Тогда половецкий хан Котян направился в далекий Галич к своему зятю Мстиславу Удалому и уговорил его собрать русских князей против новой и страшной силы чужеземной.
В Киев съехались князья с тремя Мстиславами во главе: Киевским Мстиславом Романовичем, Галицким Мстиславом Мстиславовичем и Черниговским Мстиславом Святославовичем. Половцы дарили князьям коней, верблюдов, буйволов, невольниц, а чтобы окончательно преодолеть княжеские колебания, хан Котян произнес там свое краткое и мрачное предсказание, которому, к горечи и беде, суждено было сбыться: "Если не поможете нам, то сегодня мы будем посечены, а завтра - вы".
Князья недолго ряд держали, без проволочек и приготовлений особых, быстро вышли за Днепр, углубились в степи и на речке Калке встретились с монголо-татарами. Вышло так, что половцы почему-то то ли задержались, то ли умышленно бежали и не все князья своевременно дошли к месту битвы, ордынцы, подговорив себе в подмогу бродников, разбили русское войско, захватили в плен многих князей во главе с Мстиславом Киевским, связанных ремнями, положили их вповалку, а сверху накрыли досками, на которых расположились вместе с бродниками пировать, и князья погибли позорной, нечеловеческой смертью, задавленные пирующими врагами, которые пили над ними кумыс, ели вареную баранину, слушали диких своих певцов, похваляясь своими подвигами.

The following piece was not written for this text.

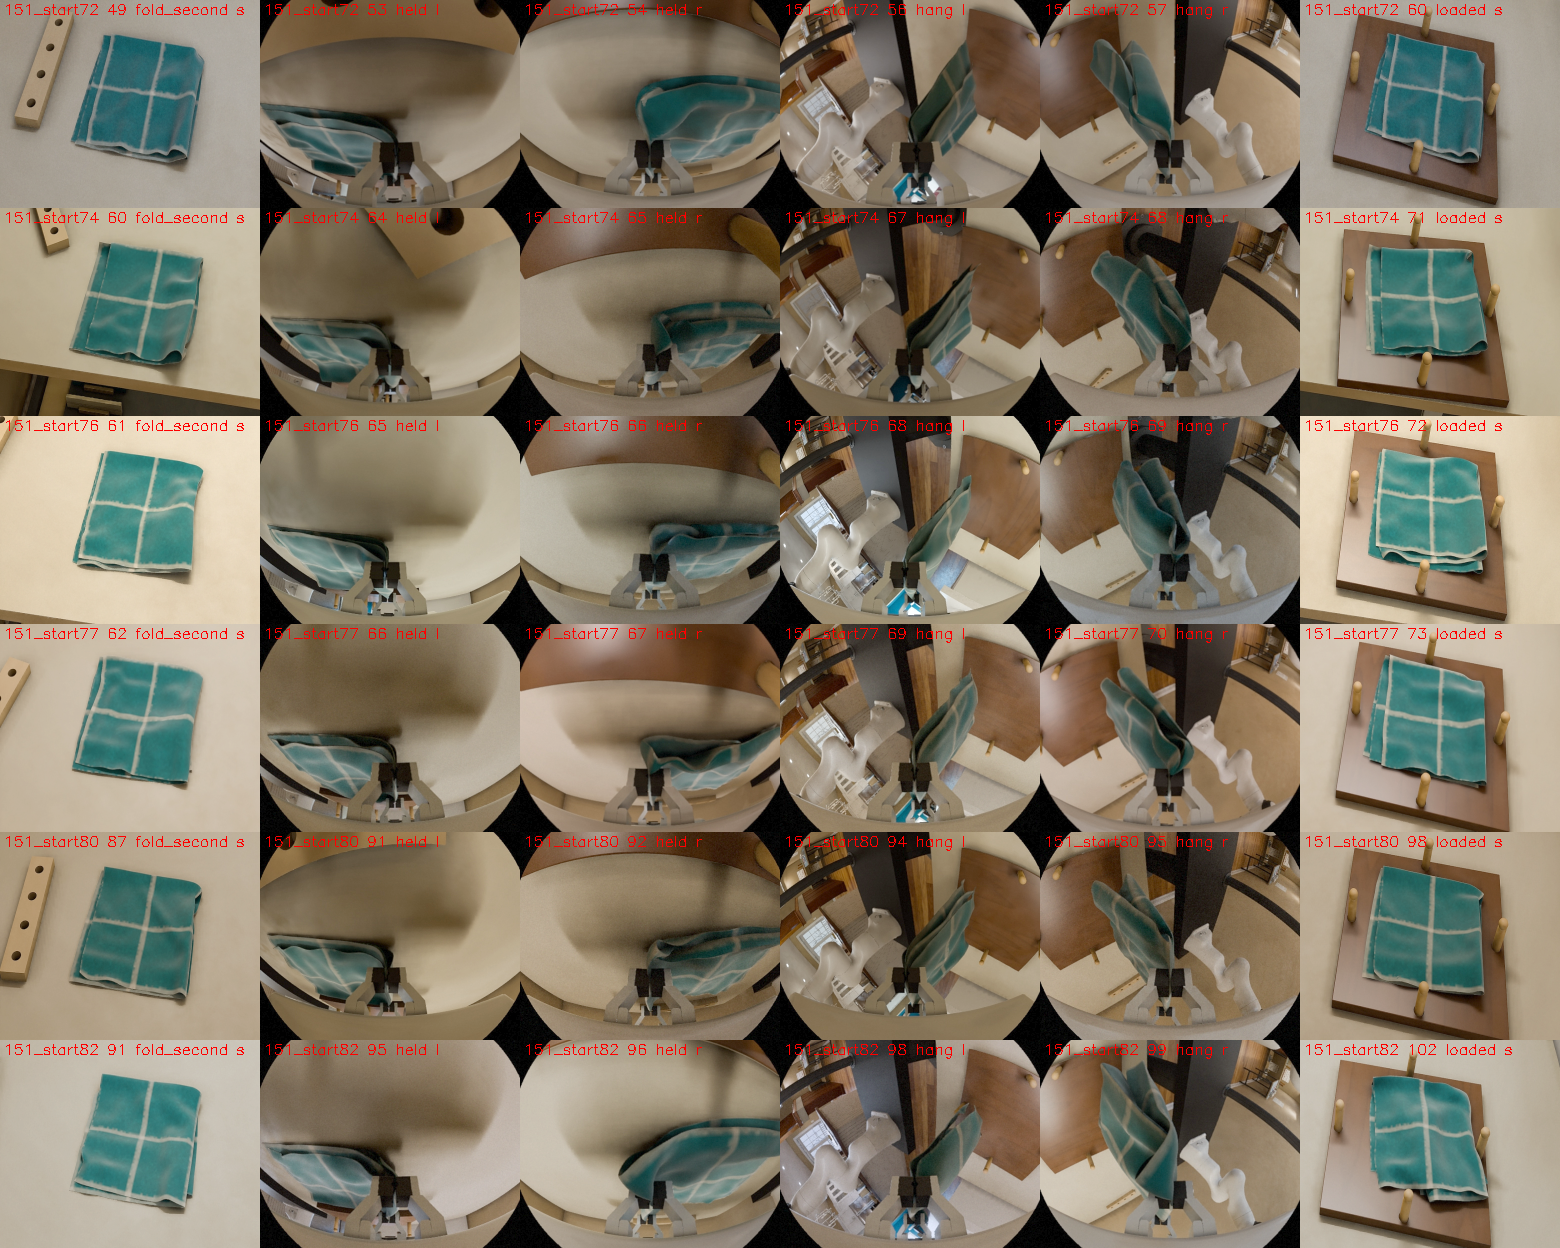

Горе и печаль обрушились на Русскую землю, плач и стон стоял повсеместно по убитым и уничтоженным воинам, о князьях же, раздавленных врагом жестоко, подло и позорно, молвилось без конца с горечью, вздохами и страхом, потому что такая гибель владетелей предвещала еще более страшное бедствие.
Жили тогда в таком страхе, что смерть не считалась самым великим злом, зато честь и достоинство человеческое ставились даже выше смерти, в сохранении достоинства утверждалась неистребимость людская; в том же, как ордынцы расправились одним махом чуть ли не со всеми князьями земли Русской, усматривалась великая утрата достоинства целого народа и унижение, из которого никто не знал, как найти выход.
Если бы речь шла о смерти одного какого-нибудь князя, о поражении его в битве с врагом, пусть и не очень значительным, но уважаемым за силу и доблесть. Бывали смерти не очень и почетные, даже бессмысленные, об этом молвилось и теми, кто шел и ехал через мост, и самими мостищанами, которые собирали вести отовсюду, но все же эти вести были не такие, как с берегов Калки.
Скажем, когда был убит князь Роман Галицкий. Пошел, не подготовившись как следует, на польского князя Лешка Белого, но под Завихостом на Висле встретил его воевода мазовецкий Кристин и столкнул в реку всю дружину Романа. Сам князь Роман, утратив коня, пересел на какую-то клячу, чтобы переплыть Вислу, но был сражен копьем. Глупая смерть, но в битве бывает всяко.
А спустя некоторое время тот же самый Лешко Белый пошел на князя гданского Святополка и опять-таки вел себя очень беспечно в походе. Напали на него гданские люди, когда мылся в бане, и князь нагишом выскочил и дал деру на коне, а гданчане пустились вдогонку и настигли Лешка возле Бискупинского озера, на лугу, настигли с двух сторон и голого зарезали, как вымытого поросенка. Бессмысленная смерть, но виноват в этом сам князь.